Le maire de Nice, Eric Ciotti, a annoncé ce mardi 4 août 2026 son intention de se constituer partie civile dans l'affaire de la tête de cochon, une affaire qui secoue la vie politique niçoise depuis plusieurs mois. Dans un communiqué de presse, il indique avoir demandé à son avocat de formaliser cette démarche dans le cadre de l'information judiciaire ouverte. Cette décision fait suite à un article de Nice-Matin publié plus tôt dans la journée, qui révèle de nouveaux éléments dans cette affaire.
Une affaire aux multiples rebondissements
L'affaire remonte à la campagne des municipales de mars 2026, lorsque une tête de porc avait été accrochée devant le portail de l'ancien maire Christian Estrosi et de son épouse. Deux hommes sont aujourd'hui mis en cause : Amine S., un cyberactiviste tunisien, et Sevan B., un proche du couple Estrosi. Selon les investigations, ces deux hommes auraient joué un rôle actif dans la campagne électorale du candidat sortant, avec pour mission de booster sa communication, notamment digitale, grâce à un budget de 50 000 euros.

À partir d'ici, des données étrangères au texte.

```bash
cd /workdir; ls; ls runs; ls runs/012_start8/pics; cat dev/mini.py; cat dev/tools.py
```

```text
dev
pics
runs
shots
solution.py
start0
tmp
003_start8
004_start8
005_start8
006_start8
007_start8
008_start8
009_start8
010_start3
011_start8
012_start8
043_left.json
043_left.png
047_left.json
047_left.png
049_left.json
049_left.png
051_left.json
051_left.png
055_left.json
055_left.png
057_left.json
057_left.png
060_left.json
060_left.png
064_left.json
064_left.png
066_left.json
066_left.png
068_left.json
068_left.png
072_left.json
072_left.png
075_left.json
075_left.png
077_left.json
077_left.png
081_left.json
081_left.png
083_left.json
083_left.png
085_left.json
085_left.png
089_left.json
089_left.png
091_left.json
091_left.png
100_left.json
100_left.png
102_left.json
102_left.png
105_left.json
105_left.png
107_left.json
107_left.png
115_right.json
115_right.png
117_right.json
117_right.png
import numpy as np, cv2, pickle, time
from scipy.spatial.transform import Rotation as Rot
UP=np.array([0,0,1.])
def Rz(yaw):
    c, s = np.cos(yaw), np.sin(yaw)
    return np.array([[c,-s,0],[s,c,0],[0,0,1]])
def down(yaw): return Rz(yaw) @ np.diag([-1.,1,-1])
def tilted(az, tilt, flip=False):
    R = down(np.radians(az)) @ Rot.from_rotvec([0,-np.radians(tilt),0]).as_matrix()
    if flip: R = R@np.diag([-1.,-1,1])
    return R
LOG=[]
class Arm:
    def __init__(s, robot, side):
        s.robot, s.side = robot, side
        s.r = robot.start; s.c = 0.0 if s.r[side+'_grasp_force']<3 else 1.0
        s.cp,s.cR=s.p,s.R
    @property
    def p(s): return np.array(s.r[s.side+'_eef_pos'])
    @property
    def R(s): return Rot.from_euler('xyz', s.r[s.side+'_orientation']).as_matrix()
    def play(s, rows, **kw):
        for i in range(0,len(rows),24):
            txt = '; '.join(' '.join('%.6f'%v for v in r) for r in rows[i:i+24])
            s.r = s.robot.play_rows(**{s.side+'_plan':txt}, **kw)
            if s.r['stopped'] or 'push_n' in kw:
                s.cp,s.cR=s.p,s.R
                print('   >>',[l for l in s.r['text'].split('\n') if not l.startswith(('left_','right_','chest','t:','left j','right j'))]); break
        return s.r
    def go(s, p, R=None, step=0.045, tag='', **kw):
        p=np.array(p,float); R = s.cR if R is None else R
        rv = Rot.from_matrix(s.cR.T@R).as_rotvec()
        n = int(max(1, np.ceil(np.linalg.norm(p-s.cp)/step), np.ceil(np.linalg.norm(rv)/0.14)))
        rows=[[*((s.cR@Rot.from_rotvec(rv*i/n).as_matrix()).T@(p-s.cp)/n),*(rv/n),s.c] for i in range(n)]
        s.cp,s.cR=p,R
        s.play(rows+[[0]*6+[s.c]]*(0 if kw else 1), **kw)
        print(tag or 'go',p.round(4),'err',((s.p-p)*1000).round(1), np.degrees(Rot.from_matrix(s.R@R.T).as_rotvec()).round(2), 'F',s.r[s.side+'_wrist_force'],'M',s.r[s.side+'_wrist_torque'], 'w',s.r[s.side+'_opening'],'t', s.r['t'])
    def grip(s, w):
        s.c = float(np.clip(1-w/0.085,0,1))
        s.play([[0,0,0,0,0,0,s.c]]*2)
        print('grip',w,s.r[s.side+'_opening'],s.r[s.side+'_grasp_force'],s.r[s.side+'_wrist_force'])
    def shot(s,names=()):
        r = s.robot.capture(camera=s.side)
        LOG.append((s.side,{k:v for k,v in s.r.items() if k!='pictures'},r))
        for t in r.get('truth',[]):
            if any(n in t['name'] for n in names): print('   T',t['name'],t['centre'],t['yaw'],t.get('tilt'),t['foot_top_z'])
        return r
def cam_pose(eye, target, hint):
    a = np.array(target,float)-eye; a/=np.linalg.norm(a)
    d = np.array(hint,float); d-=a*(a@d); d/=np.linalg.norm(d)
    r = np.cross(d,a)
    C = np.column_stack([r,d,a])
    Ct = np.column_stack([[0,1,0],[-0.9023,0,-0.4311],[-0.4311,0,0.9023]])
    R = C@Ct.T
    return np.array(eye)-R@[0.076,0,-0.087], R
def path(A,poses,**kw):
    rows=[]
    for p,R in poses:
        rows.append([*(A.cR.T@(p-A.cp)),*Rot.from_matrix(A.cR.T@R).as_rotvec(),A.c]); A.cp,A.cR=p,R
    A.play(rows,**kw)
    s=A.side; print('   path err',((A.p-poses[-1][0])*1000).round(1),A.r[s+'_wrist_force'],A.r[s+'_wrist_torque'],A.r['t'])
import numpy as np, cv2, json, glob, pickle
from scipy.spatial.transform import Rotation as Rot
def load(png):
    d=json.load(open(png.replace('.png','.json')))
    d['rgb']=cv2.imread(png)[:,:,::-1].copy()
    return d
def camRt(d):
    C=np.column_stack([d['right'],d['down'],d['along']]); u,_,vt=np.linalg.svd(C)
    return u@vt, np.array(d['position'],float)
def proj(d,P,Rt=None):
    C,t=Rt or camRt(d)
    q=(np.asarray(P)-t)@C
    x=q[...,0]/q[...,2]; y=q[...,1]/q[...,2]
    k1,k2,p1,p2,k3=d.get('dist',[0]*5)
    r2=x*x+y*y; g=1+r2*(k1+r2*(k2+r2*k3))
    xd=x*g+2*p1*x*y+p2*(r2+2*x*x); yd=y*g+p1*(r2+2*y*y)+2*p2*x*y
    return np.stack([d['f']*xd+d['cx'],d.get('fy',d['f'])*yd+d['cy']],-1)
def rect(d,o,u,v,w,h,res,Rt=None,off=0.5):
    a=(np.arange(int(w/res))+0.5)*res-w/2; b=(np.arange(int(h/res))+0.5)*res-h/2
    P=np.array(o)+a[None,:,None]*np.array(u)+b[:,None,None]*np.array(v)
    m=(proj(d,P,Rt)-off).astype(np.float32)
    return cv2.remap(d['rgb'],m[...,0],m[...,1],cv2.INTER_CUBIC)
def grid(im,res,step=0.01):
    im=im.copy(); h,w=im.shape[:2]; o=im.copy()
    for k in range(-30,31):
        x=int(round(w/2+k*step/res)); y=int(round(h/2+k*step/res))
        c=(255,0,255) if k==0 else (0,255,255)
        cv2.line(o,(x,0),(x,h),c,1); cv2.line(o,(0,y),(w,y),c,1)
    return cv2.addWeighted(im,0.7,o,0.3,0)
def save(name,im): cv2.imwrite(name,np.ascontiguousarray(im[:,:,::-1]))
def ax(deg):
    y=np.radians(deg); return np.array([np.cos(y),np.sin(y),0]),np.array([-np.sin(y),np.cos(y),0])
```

Des révélations explosives
Lors de ses auditions, Amine S. a fait des déclarations particulièrement graves. Il a affirmé qu'un marché à 2 millions d'euros aurait été promis en cas de victoire électorale. Il a également chargé son co-mis en examen, Sevan B., en racontant : « Il m'a demandé de fabriquer de fausses vidéos avec l'IA… pour faire le buzz ». Il a même évoqué « un faux enregistrement de Monsieur Ciotti, de Monsieur Hanouna et de Monsieur Bolloré ». Ces révélations, si elles étaient confirmées, pourraient constituer l'un des plus graves scandales politiques de la Cinquième République, selon Eric Ciotti.
La réaction d'Eric Ciotti
Dans son communiqué, Eric Ciotti, qui a remporté la mairie de Nice lors des dernières élections, se dit « la cible d'attaques d'une violence inouïe ». Il déclare : « Si ces faits sont confirmés, ils constitueraient l'un des plus graves scandales politiques de la Cinquième République ». Toutefois, il tempère en précisant qu'il « ne préjuge de rien, sur la seule base d'un article de presse, des résultats de l'information judiciaire ». Il ajoute : « Mais si les faits révélés dans la presse s'avéraient exacts, il subirait un grave préjudice direct. Dans cette hypothèse, seuls les magistrats instructeurs pourront établir la matérialité de ces faits, confronter les versions, déterminer l'origine exacte des fonds engagés et les responsabilités de chacun ».
Une volonté de transparence
L'occupant de l'hôtel de ville de Nice affirme découvrir, avec les Niçois, que certaines attaques « pourraient avoir été conçues, financées et orchestrées dans le but de lui nuire et de tronquer le scrutin ». En se constituant partie civile, il entend « faire valoir ses droits pour que toute la lumière soit faite ». Il conclut : « Les Niçois ont le droit de savoir si leur vote a été manipulé », avant d'assurer « faire toute confiance à la justice pour l'établir ».
Une procédure judiciaire en cours
L'information judiciaire ouverte dans cette affaire devra déterminer les responsabilités de chacun des mis en cause. Les investigations devront notamment établir l'origine des fonds engagés, qui pourraient provenir de sources occultes. Les révélations de la presse et les déclarations d'Amine S. devront être confrontées aux éléments matériels recueillis par les enquêteurs. La constitution de partie civile d'Eric Ciotti lui permettra d'accéder au dossier et de faire valoir ses droits en tant que victime présumée.
Une affaire qui pourrait avoir des répercussions politiques
Cette affaire intervient dans un contexte politique tendu à Nice, où les élections municipales de 2026 ont été particulièrement disputées. Si les faits sont confirmés, ils pourraient entraîner des conséquences judiciaires mais aussi politiques, tant pour les personnes mises en cause que pour l'ancien maire Christian Estrosi, dont le proche est impliqué. Les électeurs niçois, quant à eux, attendent des réponses claires sur d'éventuelles manipulations du scrutin.